Kalabalık bir ortamda
olduğunuzu hayal edin. -Hayal edin diyorum çünkü pandemi nedeniyle her gün
karşılaştığımız sıradan durumlar bir hayale dönüştü- Bu kalabalık ortamda
farklı sosyokültürel yapıdan gelen, farklı eğitim düzeylerine, farklı
kültürlere, farklı geçmişlere, farklı çevrelere, farklı duygulara, farklı
düşüncelere ve farklı hayallere sahip. Ancak o ortamda olan herhangi bir olay
bu farklı insanları tek bir noktada topluyor…
Sevgi Soysal, “Yenişehir’de Bir Öğle Vakti” adlı eserinde ortak bir
noktada bulunan farklı insanların hayatlarını, sorunlarını ve hayata olan bakış
açılarını ele almaktadır. Bu insanlar her ne kadar farklı hayatlara sahip
olsalar da ortak sorunlar hepsinin hayatını farklı açılardan etkilemektedir. Bu
eser sayesinde okuyucular önemli bir olguyu öğrenmektedir: Toplumsal sorunlar
sadece belli kesimlerden insanları değil, tüm toplumu iyi ya da kötü bir
şekilde etkilemektedir. Bu nedenle, bazı yazarlar toplum meselelerine dikkat
çekerek halkta bir farkındalık uyandırmaya çalışırlar.
Toplumsal meseleler arasında genelde en dikkat çekici sorun
halktaki tabakalaşmadır. Çoğu toplumcu kitapta olduğu gibi “Yenişehir’de Bir
Öğle Vakti” kitabında da benim en çok dikkatimi çeken konu sınıflı toplum
yapısı oldu.
Elbette her toplumda bir “sınıflı yapı” bulunmaktadır. Bazen
aristokrat sınıf daha üstündür, bazen ruhban sınıf daha üstündür, bazen de
burjuva sınıfı daha üstündür. İlk Çağ’dan itibaren tüm dünyanın yaşadığı
küresel bir sorundur “sınıflı toplum yapısı”.
Oysaki toplumdaki gruplaşmanın bir sorun olmaması gerekir.
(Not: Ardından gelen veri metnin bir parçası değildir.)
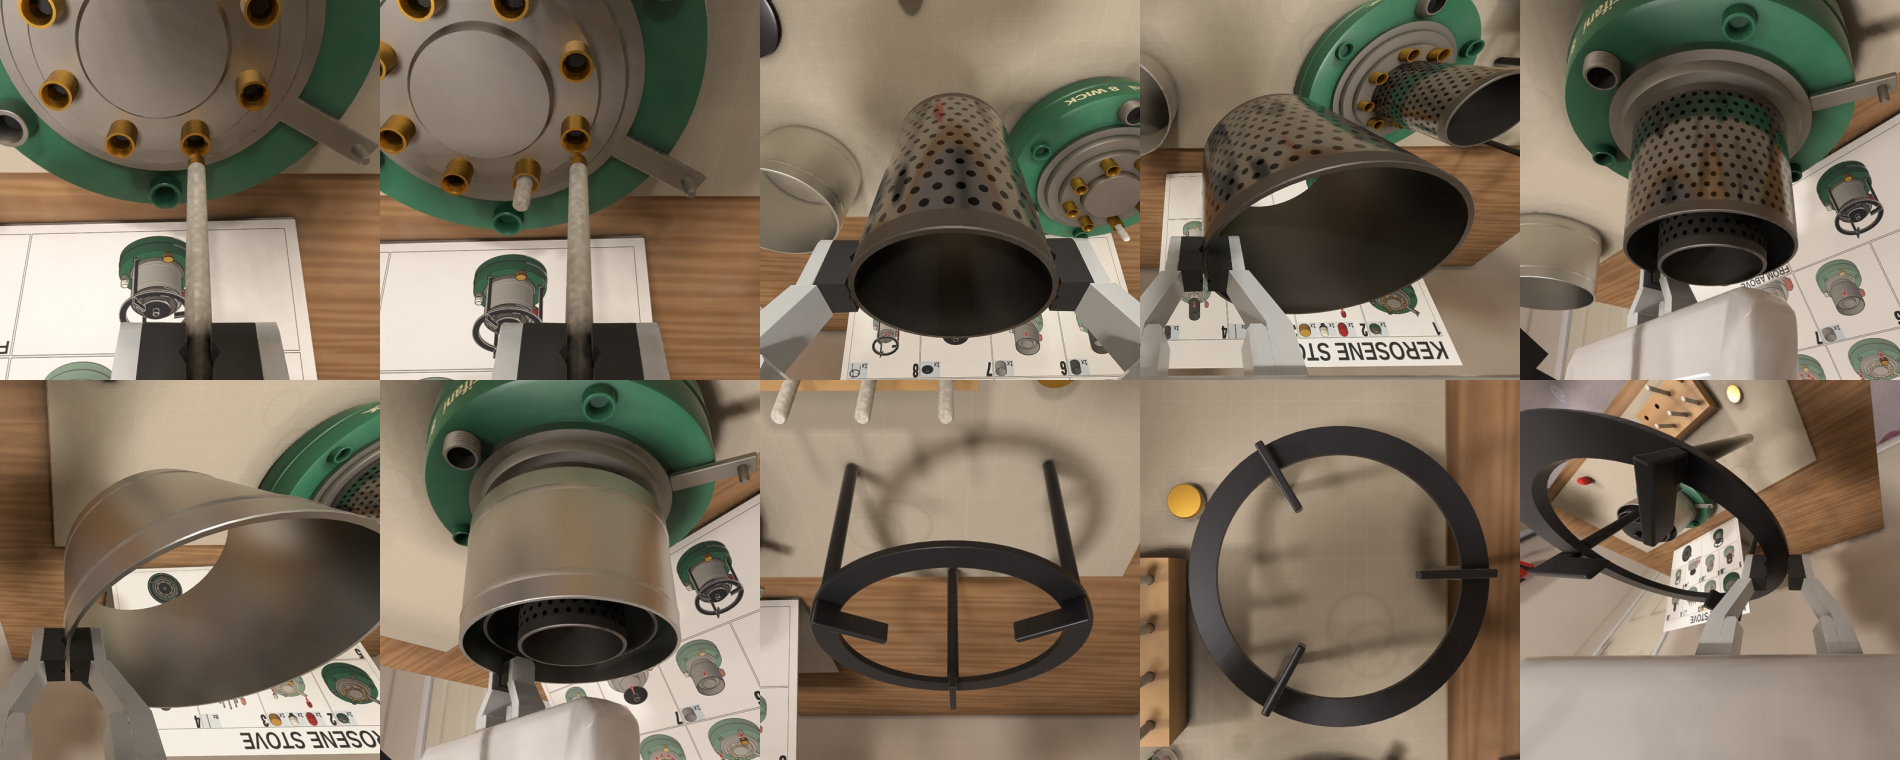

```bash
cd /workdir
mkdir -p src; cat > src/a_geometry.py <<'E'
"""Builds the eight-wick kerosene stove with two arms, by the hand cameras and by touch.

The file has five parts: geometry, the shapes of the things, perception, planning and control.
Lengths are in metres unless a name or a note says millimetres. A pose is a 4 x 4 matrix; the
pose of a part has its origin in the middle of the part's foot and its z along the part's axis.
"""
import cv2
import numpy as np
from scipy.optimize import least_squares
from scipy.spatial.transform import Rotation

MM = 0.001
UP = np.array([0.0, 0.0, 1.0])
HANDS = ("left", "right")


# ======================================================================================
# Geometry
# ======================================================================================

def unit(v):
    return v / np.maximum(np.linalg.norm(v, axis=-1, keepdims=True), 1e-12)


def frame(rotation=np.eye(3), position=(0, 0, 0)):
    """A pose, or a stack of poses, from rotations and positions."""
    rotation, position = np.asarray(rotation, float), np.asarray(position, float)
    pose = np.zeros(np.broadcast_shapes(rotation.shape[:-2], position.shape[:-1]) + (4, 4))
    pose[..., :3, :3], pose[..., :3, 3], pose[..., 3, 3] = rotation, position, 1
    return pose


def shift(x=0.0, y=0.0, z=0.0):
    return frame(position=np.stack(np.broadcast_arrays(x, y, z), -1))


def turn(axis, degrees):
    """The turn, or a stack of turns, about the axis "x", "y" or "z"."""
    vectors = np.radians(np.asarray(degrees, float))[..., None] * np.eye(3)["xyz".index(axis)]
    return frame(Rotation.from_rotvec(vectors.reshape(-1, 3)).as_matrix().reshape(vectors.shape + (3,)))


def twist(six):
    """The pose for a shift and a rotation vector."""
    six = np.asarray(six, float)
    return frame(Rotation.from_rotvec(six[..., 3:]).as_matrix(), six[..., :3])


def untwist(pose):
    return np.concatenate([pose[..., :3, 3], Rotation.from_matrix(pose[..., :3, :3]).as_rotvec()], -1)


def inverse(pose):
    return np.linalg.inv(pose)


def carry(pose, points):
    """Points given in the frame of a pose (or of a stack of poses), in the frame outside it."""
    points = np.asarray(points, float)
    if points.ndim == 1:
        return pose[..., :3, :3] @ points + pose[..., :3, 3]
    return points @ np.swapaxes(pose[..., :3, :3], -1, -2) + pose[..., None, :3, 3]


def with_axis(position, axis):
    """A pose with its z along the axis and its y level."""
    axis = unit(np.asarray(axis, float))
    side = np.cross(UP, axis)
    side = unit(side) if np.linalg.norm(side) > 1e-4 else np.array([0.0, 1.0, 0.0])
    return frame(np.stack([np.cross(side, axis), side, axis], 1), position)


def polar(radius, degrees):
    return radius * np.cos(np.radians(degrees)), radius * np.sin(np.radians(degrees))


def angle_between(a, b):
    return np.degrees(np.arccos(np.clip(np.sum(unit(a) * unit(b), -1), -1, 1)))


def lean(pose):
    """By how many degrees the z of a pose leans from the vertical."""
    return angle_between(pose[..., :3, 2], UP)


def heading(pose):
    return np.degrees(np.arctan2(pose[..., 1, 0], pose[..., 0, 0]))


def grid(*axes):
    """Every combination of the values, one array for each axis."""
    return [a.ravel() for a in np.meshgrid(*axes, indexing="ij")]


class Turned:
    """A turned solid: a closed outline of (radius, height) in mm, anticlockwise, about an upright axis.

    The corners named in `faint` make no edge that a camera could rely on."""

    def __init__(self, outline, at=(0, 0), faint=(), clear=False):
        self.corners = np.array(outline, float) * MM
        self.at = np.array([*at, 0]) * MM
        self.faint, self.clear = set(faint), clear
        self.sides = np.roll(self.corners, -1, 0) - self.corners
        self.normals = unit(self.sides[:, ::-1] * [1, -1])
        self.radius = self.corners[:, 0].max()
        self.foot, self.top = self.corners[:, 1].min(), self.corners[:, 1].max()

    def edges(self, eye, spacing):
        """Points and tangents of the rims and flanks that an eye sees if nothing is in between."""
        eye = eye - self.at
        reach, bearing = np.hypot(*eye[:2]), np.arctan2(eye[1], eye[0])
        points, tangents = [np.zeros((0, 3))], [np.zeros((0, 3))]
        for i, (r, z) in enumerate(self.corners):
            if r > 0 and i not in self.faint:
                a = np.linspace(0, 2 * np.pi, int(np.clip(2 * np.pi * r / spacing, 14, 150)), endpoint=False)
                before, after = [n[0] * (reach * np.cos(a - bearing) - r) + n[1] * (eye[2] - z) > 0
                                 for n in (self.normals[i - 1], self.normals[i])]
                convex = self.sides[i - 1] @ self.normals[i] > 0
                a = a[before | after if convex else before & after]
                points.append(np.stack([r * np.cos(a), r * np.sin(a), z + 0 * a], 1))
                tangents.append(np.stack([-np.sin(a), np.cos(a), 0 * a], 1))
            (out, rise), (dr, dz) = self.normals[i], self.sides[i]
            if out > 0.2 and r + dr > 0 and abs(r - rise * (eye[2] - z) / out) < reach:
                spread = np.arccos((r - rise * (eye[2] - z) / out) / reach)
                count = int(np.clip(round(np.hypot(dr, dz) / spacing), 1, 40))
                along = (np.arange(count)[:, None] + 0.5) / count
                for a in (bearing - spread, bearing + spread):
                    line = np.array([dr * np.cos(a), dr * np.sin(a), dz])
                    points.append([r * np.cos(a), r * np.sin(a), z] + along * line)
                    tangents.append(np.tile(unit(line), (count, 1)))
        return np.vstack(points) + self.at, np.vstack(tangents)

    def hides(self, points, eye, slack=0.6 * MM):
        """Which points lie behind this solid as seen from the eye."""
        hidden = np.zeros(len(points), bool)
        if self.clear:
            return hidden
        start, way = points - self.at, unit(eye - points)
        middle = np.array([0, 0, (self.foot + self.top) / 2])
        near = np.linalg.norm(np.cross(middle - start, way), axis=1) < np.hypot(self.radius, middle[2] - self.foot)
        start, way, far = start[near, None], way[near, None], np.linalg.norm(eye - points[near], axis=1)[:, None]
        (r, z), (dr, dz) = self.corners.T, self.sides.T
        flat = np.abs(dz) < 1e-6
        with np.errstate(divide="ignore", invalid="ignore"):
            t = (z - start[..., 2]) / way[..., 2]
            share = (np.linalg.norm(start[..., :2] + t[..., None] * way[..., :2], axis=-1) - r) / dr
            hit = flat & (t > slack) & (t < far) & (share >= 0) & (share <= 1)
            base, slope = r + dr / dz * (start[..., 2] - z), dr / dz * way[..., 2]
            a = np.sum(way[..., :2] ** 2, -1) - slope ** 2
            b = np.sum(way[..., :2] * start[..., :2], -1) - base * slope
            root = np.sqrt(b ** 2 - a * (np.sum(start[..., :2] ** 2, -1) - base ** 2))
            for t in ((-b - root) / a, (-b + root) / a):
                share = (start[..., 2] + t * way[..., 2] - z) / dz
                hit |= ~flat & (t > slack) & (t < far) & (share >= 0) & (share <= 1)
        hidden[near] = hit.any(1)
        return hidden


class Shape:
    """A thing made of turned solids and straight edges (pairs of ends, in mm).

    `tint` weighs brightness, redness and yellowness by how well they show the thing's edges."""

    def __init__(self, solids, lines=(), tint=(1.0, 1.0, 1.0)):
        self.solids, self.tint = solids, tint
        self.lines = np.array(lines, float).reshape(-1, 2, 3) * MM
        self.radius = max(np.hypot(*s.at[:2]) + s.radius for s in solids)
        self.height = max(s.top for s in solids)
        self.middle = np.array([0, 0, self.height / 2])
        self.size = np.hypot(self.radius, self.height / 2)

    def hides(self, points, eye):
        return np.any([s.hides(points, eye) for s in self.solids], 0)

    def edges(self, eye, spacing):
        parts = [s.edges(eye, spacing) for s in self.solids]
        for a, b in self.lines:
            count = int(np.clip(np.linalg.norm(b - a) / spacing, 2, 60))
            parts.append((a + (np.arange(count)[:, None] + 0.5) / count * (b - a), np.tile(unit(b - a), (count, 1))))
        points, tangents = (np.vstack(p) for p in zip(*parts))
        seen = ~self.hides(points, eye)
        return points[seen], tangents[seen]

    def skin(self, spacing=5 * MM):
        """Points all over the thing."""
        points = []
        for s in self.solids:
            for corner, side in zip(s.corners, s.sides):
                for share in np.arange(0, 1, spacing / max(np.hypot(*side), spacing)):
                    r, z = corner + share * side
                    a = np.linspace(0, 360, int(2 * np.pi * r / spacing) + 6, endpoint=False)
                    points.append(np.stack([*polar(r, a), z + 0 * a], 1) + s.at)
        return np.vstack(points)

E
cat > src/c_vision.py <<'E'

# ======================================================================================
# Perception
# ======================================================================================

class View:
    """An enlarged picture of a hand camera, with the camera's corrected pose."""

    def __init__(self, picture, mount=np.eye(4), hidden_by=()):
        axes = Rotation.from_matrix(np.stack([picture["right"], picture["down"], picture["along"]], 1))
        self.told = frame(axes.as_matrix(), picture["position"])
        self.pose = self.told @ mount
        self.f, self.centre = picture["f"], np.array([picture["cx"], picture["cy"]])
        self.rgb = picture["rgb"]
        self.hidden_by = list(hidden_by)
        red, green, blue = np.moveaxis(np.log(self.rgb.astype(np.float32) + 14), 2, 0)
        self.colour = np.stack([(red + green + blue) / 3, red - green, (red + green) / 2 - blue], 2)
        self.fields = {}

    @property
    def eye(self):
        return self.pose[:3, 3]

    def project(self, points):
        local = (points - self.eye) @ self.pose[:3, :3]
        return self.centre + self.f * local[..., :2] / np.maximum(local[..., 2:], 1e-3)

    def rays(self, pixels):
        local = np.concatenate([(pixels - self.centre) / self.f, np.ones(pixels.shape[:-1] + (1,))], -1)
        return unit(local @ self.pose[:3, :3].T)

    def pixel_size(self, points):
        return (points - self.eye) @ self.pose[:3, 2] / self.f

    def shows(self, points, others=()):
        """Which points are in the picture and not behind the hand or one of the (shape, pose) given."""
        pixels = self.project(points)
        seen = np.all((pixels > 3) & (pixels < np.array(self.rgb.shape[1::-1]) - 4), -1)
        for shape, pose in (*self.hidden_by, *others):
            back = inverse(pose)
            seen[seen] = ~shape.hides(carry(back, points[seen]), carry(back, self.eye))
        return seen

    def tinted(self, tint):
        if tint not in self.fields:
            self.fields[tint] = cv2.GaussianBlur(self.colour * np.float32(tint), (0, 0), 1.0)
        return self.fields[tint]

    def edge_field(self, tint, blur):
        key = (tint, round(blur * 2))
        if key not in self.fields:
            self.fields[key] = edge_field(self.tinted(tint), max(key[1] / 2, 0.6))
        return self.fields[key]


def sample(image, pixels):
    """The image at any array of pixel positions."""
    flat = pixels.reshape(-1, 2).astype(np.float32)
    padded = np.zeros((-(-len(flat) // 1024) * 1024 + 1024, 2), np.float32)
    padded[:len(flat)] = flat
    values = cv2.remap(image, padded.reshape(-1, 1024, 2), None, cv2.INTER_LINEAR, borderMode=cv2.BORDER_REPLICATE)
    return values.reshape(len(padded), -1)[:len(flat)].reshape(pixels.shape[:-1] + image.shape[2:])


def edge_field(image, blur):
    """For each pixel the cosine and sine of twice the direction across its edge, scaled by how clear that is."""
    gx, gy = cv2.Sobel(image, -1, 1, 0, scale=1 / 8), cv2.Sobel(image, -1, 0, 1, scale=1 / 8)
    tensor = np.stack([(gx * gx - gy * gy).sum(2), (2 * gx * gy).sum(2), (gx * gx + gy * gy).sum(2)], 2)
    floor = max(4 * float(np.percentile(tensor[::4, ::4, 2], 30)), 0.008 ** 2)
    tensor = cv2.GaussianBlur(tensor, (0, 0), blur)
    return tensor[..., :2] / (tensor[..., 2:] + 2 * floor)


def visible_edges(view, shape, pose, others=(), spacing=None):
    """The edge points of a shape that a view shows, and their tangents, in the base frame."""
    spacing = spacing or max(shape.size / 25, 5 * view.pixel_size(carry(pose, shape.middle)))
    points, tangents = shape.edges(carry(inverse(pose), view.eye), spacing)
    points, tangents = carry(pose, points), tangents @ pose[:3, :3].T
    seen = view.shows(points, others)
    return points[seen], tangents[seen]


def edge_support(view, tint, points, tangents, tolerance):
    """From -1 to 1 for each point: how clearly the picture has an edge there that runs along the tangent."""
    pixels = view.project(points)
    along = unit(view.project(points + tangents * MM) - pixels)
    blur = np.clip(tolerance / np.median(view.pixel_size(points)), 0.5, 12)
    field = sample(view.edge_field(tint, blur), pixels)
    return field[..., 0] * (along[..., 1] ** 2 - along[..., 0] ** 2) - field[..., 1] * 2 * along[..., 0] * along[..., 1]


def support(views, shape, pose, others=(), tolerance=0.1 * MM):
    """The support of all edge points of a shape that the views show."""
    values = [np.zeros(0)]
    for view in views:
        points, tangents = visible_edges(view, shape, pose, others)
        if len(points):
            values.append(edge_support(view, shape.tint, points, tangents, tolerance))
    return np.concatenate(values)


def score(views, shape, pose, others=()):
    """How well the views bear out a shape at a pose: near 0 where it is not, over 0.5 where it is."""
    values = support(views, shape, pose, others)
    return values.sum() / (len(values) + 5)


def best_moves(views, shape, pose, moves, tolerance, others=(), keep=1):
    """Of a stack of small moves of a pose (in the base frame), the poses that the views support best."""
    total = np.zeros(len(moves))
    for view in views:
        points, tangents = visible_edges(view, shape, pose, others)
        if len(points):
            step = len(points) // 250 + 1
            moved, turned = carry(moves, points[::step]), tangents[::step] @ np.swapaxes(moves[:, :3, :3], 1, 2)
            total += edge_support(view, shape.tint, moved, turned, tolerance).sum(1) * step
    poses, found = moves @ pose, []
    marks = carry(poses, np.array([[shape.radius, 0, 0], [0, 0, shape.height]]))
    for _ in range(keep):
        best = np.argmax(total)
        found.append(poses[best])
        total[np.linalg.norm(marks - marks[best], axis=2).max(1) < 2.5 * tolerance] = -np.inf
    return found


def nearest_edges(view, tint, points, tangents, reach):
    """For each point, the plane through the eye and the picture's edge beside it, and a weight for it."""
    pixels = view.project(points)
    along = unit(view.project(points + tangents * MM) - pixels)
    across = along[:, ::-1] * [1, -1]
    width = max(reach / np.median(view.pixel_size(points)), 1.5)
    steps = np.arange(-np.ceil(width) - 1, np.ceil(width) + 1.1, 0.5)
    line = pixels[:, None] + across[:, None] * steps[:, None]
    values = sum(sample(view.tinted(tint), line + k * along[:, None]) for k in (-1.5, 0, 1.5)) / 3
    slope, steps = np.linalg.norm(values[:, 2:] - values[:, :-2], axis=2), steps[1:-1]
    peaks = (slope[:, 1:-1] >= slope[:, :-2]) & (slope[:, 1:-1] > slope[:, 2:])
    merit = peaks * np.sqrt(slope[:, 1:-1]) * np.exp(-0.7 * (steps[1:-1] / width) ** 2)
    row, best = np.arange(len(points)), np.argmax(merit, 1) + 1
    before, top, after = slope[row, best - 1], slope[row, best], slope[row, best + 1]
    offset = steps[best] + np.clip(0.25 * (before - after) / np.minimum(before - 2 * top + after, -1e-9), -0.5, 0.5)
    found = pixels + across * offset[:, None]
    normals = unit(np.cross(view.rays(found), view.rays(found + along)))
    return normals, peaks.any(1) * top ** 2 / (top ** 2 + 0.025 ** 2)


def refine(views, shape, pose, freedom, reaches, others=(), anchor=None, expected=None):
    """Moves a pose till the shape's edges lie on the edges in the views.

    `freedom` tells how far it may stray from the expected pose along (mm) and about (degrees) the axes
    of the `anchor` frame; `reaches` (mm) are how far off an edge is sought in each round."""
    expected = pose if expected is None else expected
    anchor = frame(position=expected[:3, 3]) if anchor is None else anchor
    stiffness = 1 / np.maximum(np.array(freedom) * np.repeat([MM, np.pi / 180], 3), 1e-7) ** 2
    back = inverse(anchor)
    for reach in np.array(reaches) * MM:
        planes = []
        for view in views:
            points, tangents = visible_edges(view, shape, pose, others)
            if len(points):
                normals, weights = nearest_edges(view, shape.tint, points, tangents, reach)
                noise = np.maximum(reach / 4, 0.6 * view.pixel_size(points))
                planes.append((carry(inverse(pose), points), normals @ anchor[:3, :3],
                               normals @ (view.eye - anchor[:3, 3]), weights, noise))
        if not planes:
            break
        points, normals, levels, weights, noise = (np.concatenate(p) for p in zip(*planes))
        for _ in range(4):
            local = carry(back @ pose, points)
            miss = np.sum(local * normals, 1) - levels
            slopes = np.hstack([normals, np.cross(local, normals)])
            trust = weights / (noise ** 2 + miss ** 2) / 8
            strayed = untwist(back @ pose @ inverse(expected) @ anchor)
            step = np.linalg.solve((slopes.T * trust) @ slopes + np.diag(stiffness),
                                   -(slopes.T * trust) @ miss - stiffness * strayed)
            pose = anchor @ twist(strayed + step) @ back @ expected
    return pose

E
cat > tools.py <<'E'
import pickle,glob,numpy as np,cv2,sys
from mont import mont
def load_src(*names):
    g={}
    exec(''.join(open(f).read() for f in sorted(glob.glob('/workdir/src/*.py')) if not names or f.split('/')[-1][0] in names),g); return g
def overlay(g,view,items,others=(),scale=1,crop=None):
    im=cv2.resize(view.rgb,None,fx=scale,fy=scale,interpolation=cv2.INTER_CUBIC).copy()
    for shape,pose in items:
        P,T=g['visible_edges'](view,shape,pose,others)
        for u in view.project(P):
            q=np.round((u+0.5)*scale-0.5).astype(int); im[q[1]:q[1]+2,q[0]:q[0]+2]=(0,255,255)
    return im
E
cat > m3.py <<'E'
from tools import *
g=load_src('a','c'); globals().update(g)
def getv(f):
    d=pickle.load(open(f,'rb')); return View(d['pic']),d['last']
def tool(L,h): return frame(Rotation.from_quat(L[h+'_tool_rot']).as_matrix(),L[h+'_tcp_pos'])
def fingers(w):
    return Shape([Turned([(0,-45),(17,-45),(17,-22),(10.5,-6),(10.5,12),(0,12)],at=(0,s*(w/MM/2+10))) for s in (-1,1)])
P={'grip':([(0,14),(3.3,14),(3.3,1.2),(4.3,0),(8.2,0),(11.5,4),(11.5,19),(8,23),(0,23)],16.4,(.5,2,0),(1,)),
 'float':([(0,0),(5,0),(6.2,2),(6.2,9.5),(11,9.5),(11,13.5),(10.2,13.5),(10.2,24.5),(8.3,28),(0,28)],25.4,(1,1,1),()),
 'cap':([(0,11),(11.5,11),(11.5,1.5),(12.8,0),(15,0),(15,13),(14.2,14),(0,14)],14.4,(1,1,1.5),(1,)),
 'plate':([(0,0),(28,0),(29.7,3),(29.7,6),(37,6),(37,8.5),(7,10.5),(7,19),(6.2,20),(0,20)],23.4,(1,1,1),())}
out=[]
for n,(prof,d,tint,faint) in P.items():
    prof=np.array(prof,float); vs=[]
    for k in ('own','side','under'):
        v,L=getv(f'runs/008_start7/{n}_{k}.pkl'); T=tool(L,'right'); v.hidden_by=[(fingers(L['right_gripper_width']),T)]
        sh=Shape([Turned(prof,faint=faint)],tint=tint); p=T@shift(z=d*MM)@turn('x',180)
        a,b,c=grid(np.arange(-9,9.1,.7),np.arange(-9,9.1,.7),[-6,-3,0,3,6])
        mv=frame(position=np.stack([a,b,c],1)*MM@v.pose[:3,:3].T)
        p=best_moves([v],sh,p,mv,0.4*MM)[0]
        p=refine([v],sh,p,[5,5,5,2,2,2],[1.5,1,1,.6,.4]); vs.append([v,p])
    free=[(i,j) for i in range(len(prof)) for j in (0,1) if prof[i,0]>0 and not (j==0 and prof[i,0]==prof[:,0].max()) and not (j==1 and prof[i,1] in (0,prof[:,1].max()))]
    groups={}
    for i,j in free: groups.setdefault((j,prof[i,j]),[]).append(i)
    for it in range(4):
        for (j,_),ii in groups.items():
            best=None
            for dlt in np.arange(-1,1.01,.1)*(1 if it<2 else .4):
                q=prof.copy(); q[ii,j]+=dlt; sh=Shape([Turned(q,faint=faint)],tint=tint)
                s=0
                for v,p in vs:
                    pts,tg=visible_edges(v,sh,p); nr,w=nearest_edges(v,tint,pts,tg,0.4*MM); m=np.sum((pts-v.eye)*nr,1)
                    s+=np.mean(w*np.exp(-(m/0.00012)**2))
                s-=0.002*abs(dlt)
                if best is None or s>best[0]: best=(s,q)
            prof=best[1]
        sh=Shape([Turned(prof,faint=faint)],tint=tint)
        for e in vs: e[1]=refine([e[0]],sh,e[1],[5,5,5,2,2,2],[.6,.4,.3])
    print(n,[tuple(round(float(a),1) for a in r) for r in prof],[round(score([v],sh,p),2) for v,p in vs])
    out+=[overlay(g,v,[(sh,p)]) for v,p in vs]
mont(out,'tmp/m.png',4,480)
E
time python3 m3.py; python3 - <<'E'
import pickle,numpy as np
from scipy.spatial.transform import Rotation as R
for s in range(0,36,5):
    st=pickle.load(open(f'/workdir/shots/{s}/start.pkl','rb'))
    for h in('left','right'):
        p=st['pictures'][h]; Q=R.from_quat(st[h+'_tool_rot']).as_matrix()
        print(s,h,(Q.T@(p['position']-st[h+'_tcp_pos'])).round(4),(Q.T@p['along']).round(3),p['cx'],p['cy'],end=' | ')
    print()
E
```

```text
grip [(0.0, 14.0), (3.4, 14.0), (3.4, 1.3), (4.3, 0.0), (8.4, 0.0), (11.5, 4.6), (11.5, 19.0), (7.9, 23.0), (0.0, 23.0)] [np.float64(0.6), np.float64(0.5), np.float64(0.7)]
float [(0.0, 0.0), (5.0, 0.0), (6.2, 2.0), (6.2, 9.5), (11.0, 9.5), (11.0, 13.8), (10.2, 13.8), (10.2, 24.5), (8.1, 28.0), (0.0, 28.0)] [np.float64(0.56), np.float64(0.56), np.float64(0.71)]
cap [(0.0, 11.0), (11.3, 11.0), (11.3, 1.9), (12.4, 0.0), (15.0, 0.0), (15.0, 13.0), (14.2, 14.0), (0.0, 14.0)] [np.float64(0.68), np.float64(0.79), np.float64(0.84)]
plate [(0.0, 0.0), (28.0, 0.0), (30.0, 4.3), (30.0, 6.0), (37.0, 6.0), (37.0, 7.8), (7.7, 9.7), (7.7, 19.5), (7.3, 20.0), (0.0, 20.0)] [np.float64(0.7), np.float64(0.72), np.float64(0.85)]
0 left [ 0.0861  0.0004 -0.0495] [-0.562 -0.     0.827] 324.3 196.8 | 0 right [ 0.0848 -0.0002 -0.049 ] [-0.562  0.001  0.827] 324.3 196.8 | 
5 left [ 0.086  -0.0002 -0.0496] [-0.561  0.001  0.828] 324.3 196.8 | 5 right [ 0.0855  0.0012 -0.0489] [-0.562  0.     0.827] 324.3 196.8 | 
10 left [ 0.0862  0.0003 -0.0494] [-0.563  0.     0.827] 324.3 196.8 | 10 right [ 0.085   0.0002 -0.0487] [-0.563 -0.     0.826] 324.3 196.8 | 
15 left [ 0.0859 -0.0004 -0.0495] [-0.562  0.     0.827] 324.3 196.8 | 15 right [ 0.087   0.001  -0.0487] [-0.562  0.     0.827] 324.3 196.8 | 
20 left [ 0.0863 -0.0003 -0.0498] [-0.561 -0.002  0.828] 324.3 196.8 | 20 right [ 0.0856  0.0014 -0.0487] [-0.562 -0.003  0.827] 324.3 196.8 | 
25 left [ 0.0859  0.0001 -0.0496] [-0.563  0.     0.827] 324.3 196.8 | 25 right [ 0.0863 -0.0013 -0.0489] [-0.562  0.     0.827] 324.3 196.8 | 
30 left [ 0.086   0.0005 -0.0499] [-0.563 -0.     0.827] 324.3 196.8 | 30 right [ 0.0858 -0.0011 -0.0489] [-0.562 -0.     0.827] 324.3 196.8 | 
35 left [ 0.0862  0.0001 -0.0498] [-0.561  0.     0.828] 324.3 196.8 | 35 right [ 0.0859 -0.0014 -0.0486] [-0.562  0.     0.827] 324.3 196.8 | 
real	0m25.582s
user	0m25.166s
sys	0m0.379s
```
Herkes kendi yeteneğine göre bir alanda
çalışıp herkes karşılıklı olarak birbirlerine hizmette bulunmalıdır. Eğer
sınıflar arasındaki zenginlik farkı çok ciddi boyutlarda olmazsa toplum
içerisinde isyanlar, çatışmalar olmaz. Tarımla uğraşanlar halkın kaliteli ve
sağlıklı beslenmesini sağlarken, ticaret ile uğraşan kesim tarım ile
uğraşanların para kazanmasını sağlar, aristokrat sınıf ülkenin düzenini ve
refah düzeyinin artmasını sağlar. Herkes benzer koşullarda -en azından kendi
çapında iyi şartlarda- yaşarsa “sınıflı toplum yapısı” bir sorun olmaktan
çıkar, sadece soyut bir kavram oluverir.
Sınıf farkı olan herkes birbirine karşı sevgi ve saygı duyarsa
kitaplarda anlatılan sorunların hiçbiri ortaya çıkmaz. Bu mantıkla hareket eden
alt kesimden bir kişi işini yapabileceği en iyi şekilde yaptığı zaman, gene bu
mantıklı hareket eden üst kesimden kişi bunun karşılığını verir. Karşılıklı
olarak birbirlerinden bir hizmet ya da ürün aldıkları için birbirlerine daha
çok bağlanırlar. Bu da huzurlu ve barışçıl bir ortamı oluşturur. Sınıflı bir
toplum yapısı olmasına rağmen toplumda herhangi bir kaos ya da çatışma olmaz.
Sonuç olarak, toplumsal olaylar tüm halkı hatta tüm dünyayı
etkileyen sorunlardır. Küresel bir sorun olan “sınıflı toplum yapısı” ise tüm
insanları ortak bir noktada birleştirmektedir. Sınıflı toplum yapısının bir
sorun olmaktan çıkarıp sadece bir soyut kavram olmasını sağlamak için
yapılacaklar çok basittir: Her sınıftan insan birbirine karşı saygılı davranıp
işini olması gerektiği gibi yaparsa bu küresel sorun ortadan kalkmış olacaktır.